Cover of Bowen’s Daily Meditations

Today's Devotional

And I will put my Spirit within you, and cause you to walk in my statutes—Ezekiel 36:27 (KJV).

[This verse is] a sublime expression of sovereignty; but let none therefore say, “We must remain as we are until he puts his Spirit within us.” For God observes a process in this as in his other works; and in every step of this process he requires the co-operation of man. He shows an individual that he is without the Spirit of God—that he is spiritually dead, excites in him desires after life and blessedness, shows him what he is not to trust in, what he is to trust in, teaches him to pray, answers his prayer, and excites in him faith in the Lord Jesus. Then only perhaps does an individual discover that he has been influenced throughout by the Holy Spirit. But he who refuses to do anything until he is sensible of the Spirit’s influences, will never do anything in the way of working out his salvation.

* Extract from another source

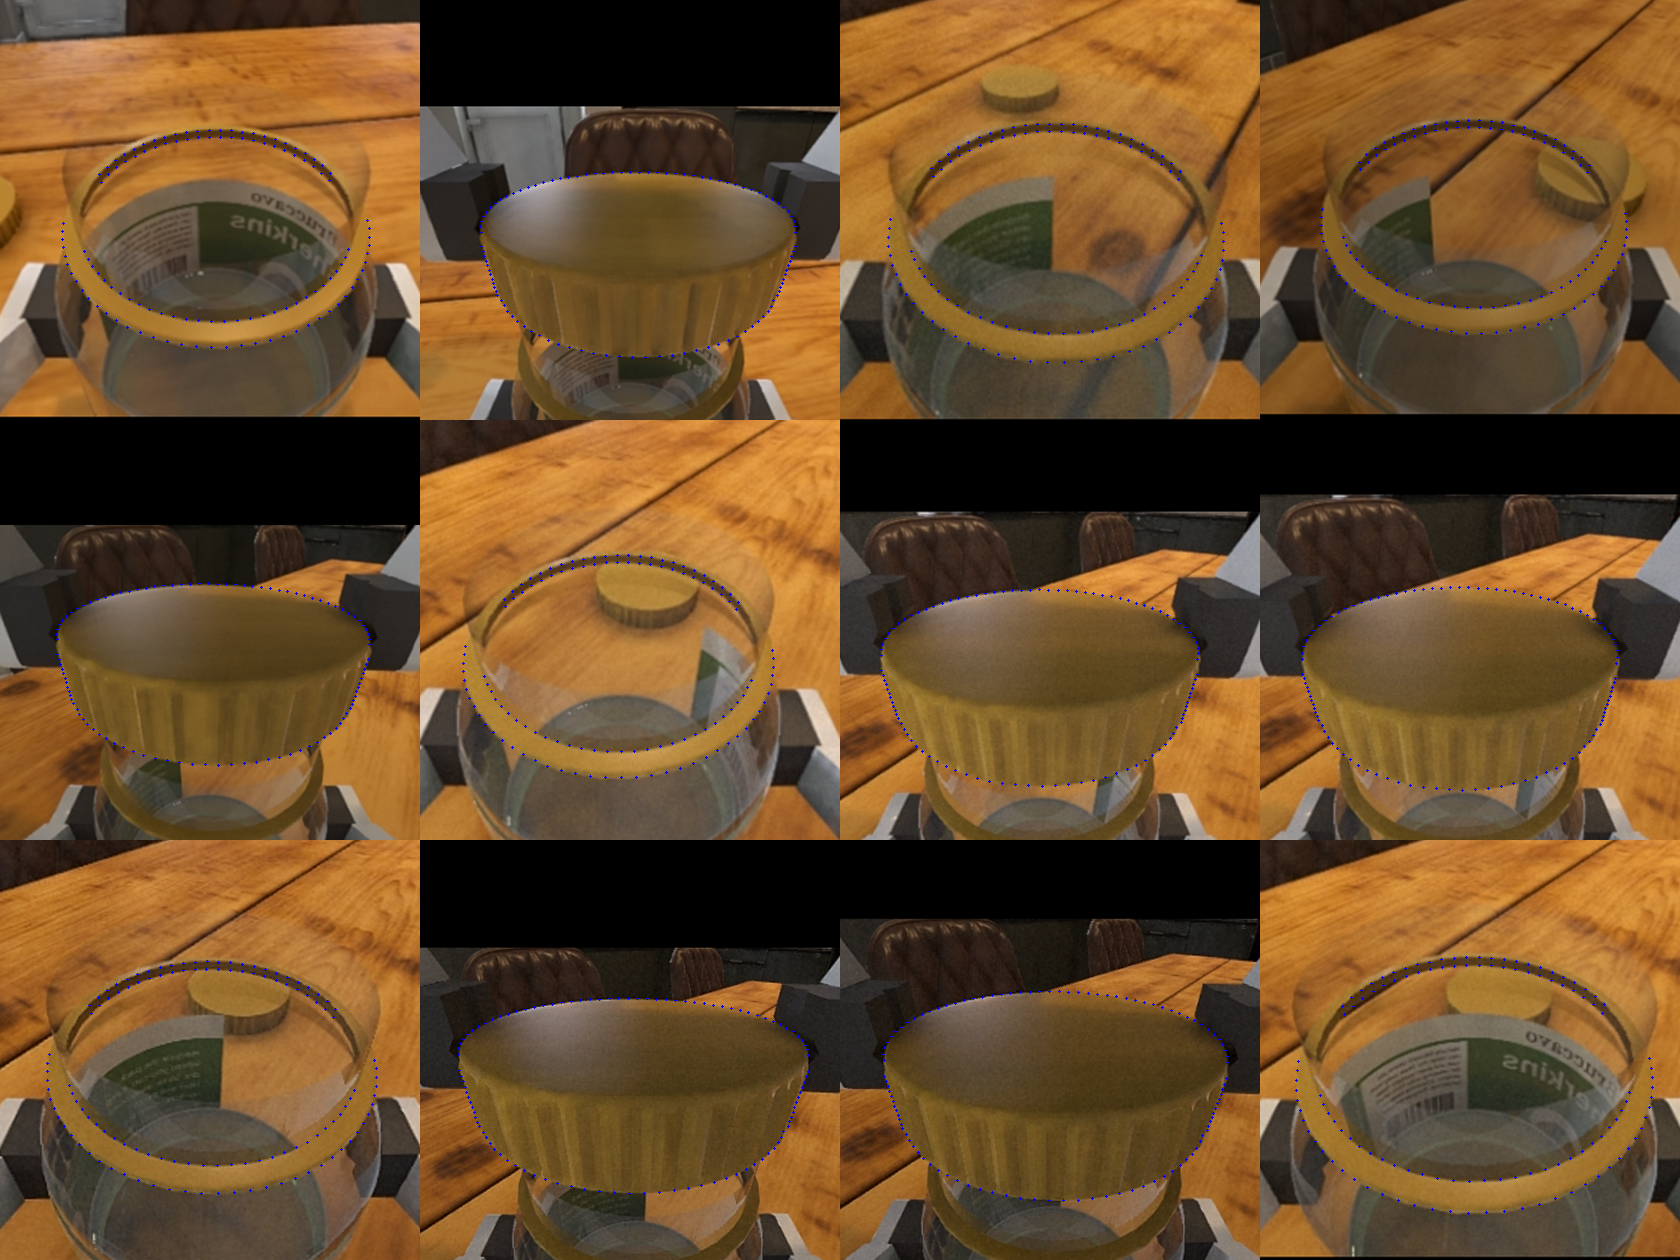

About the author and the source

While a young man, George Bowen became an infidel. After eleven years feeding his mind with atheist literature, he was deeply impressed by the joy he saw in a young woman who discovered Christ on her deathbed. He prayed that God, if there were a God, would show him what to do. Shortly afterward, a librarian gave him William Paley’s Evidences by mistake—he had requested another book. He read a little, was impressed by the power of Paley’s arguments, and finished the book. His arguments against Christianity crumbled and he yielded to Christ, renouncing his wealth and becoming a missionary in Bombay, where he lived in absolute dependence on God.

George Bowen. Daily Meditations. Edinburgh: Edmonston and Douglas, 1873.